Teknik olarak 82 bin seviyesinin kırılması ile birlikte 85 bin civarı kısa vadeli, 89-93 bin ise orta vadeli hedef olarak görünüyor. Gerilemelerde 82 bin puanın aşağı kırılıp kırılmayacağı oldukça önemli. Haftanın SON  günü görünümü pozitife çevirmesi beklenen S&P’nin görünümü negatifte bırakması piyasa beklentisiyle örtüşmese de pazartesi açılış sonrası yön, 82 binde oluşacak desteğin kırılması durumunda 85 hareketini erteletebilir. Dış borsalarda yaşanan sert yükselişler sonrası bir düzeltme ihtimali olsa da yeni bir sürpriz haber gelmedikçe yön şimdilik yukarı gözüküyor.

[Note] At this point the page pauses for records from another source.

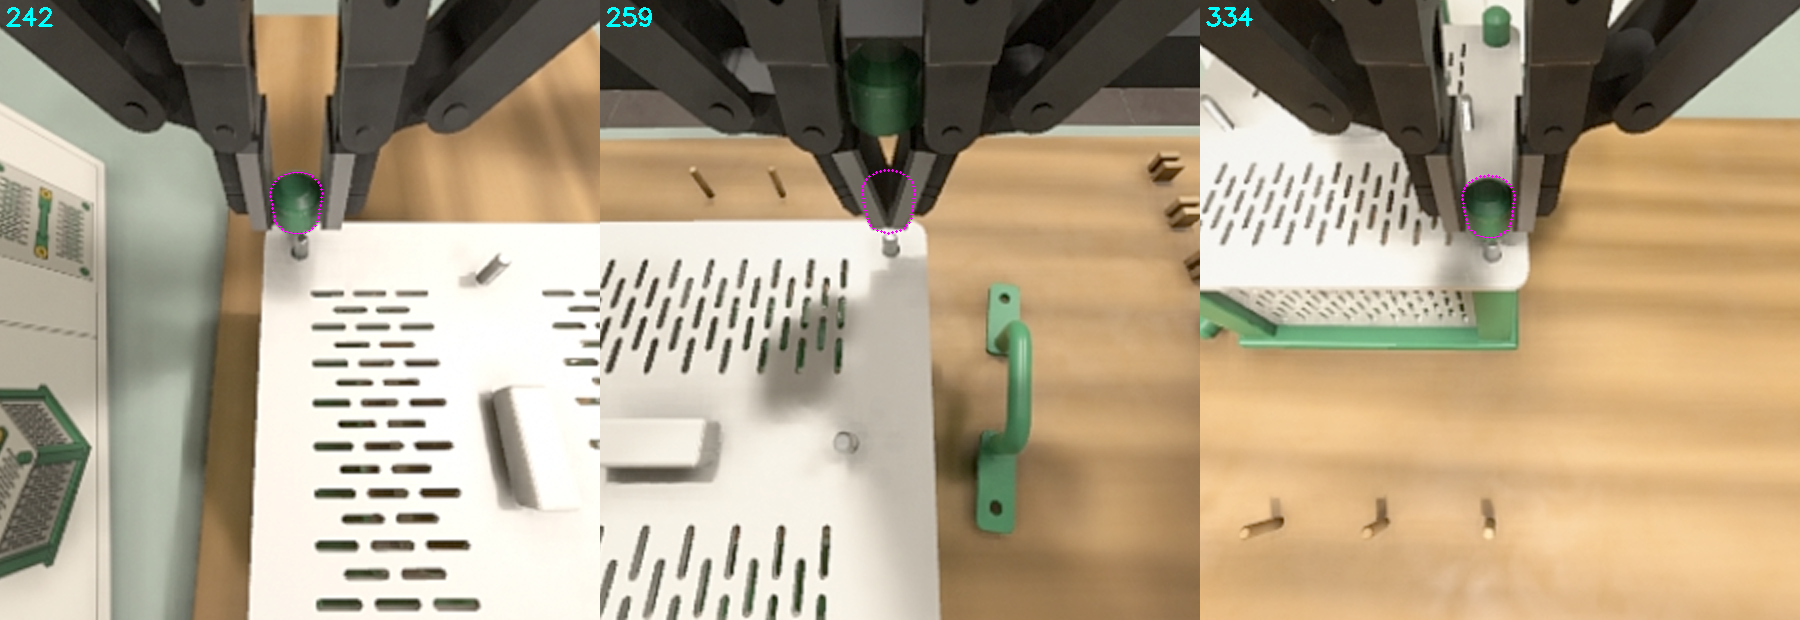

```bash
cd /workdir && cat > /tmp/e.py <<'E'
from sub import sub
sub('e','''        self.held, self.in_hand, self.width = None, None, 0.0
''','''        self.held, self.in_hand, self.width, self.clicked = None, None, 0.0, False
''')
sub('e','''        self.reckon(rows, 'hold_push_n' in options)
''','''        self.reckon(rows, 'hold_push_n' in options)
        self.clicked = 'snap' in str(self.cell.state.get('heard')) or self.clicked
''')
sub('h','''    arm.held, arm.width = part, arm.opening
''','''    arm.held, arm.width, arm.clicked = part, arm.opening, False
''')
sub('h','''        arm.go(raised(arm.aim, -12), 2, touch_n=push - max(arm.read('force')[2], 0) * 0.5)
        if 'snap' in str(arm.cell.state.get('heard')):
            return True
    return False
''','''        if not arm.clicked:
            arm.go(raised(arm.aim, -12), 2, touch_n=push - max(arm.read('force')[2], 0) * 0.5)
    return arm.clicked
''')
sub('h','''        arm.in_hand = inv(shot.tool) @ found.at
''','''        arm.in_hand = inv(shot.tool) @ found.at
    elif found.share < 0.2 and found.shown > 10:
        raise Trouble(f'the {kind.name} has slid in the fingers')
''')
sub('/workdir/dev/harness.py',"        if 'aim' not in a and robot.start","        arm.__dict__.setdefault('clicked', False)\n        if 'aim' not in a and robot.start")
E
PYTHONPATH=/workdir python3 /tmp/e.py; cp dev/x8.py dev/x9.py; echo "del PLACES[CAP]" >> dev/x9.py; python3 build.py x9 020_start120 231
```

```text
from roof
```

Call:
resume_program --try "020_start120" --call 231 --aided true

Çin’in faiz indirimi altına yaradı

Haftanın en önemli gelişmesi Çin Merkez Bankası’nın faiz indirim kararı oldu. Borç verme faizini 0,4 ve mevduat faizini 0,25 oranında düşürmesi, altının ons fiyatının 1.200 doları aşmasına neden oldu. Amerikan Merkez Bankası FED’in 2015 yılında faiz artırımlarına gideceği beklentisine rağmen üstelik Euro/dolar paritesi 1,239 seviyelerine gerilediği sırada altın fiyatları Çin’in kararı ile tutundu. Muhtemelen 1.250 dolar seviyelerine kadar yükseleceğini düşündüğümüz altının geri çekilmelerde 1.150 dolar ve 1.080 dolar seviyeleri destek olarak kabul edilebilir. ABD’nin faiz artırım sürecine karşılık Japonya, Avrupa ve SON olarak Çin’in piyasalara can simidi olarak attığı adımlar şimdilik sert rüzgârları ertelemiş gözükse de önümüzdeki haftalarda nasıl bir trend oluşacağı hâlâ belirsiz. Bu tip yükseliş eğilimleri büyük trendlerden ziyade ara ve tepki yükselişlerine örnek hareketler. Asıl bakılması gereken, ABD tahvil fiyatlarındaki hareketler ve parite olacak.